Frank’s sneering insults won’t be missed
http://www.jeffjacoby.com/10808/frank-sneering-insults-wont-be-missed
BARNEY FRANK may be the only member of Congress who has ever made headlines for not acting like a jerk.
When the longtime Massachusetts representative found himself last year facing — for the first time in decades — a surprisingly strong Republican challenge, journalists noticed something strange: He wasn’t being as nasty as usual. He wasn’t responding to questions with his trademark put-downs. He wasn’t condescending to critics with quite as much sneering contempt.
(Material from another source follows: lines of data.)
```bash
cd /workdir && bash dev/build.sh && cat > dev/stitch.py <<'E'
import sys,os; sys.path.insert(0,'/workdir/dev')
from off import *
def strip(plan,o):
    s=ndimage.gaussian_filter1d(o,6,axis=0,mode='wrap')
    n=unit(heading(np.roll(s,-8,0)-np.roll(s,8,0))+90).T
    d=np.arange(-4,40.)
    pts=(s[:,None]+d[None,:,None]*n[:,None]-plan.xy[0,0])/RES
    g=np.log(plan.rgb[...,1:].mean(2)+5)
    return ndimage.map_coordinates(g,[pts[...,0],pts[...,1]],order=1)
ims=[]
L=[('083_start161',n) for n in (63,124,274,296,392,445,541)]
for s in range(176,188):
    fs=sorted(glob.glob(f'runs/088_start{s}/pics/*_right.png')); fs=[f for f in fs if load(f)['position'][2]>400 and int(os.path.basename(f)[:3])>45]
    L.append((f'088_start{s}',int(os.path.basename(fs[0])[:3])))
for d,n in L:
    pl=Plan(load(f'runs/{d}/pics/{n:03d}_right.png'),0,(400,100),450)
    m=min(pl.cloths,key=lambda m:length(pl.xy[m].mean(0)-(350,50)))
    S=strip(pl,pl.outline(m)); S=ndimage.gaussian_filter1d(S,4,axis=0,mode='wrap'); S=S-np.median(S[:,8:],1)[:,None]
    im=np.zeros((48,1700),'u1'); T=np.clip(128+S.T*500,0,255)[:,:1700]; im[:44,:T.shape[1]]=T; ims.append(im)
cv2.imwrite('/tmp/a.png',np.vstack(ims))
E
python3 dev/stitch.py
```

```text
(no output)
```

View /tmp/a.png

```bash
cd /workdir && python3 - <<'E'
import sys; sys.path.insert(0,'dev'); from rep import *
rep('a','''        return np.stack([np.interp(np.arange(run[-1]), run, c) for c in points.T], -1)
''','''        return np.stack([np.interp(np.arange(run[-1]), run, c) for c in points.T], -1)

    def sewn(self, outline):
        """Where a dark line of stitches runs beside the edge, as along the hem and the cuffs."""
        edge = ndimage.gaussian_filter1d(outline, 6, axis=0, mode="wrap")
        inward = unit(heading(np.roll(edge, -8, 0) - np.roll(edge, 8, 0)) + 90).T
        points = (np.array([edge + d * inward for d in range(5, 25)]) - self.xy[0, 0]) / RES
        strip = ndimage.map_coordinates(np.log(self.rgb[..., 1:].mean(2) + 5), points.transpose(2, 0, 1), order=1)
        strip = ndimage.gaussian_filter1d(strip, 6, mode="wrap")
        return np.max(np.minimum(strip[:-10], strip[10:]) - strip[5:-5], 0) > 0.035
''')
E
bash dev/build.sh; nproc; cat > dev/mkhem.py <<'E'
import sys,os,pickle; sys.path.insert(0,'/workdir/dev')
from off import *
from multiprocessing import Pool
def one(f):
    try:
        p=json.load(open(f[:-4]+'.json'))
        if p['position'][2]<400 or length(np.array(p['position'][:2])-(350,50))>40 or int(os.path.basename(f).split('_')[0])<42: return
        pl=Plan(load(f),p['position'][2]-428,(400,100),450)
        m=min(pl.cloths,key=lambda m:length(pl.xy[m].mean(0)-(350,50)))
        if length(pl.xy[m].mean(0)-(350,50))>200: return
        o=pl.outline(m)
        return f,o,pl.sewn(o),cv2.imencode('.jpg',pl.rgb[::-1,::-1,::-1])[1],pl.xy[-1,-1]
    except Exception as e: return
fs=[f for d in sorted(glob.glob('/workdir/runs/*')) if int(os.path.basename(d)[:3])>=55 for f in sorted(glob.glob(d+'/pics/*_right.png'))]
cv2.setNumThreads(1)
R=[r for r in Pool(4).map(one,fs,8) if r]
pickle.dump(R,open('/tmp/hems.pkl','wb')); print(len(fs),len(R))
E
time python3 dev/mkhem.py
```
“Barney Frank reinvents himself as a nice guy,” wrote Jonathan Strong in a story for The Daily Caller. The Boston Herald’s Margery Eagan, “bracing to get hammered” when she asked Frank some questions, was amazed when, instead of insulting or berating her, he answered her questions “almost diplomatically.”
But Frank’s unwonted restraint vanished on election night. In what may have been the most graceless victory speech in US congressional history, he savaged the Herald, accused Republicans of engaging in “vituperation [and] anonymous smears,” and proclaimed his re-election “a victory for a concept of government which eschews anger and vitriol.”
Which was quite a proclamation, coming from someone who is as renowned for his invective and browbeating as for his liberalism and smarts. When Frank eventually goes to his eternal reward – and I wish him many more years of activity and good health – it’s safe to assume that the words “He eschewed anger and vitriol” will not be engraved on his monument.
Frank said last week that he plans to retire when his current term ends at the end of next year. That made him the 24th House incumbent to announce that he won’t seek re-election. But only in Frank’s case did the media coverage include printing roundups of his “oftentimes acerbic comments,” or collecting tweets from “the many journalists who have felt his wrath,” or posting a greatest-hits reel of Frank on the House floor, belittling and excoriating his Republican colleagues.
Politics and passion have always gone together, and all other things being equal, a quick-witted congressman with strong views and the ability to defend them is preferable to a colorless drudge. No one has ever doubted Frank’s intelligence or wit, and it isn’t only liberals who could appreciate his gift for wry retorts. (“My colleagues on the other side have decided to adopt a Marxist idea,” he said during one House debate. “The Marx in question, of course, is Chico.”)
But it’s one thing to be a quotable curmudgeon. It’s something quite different to be a bully.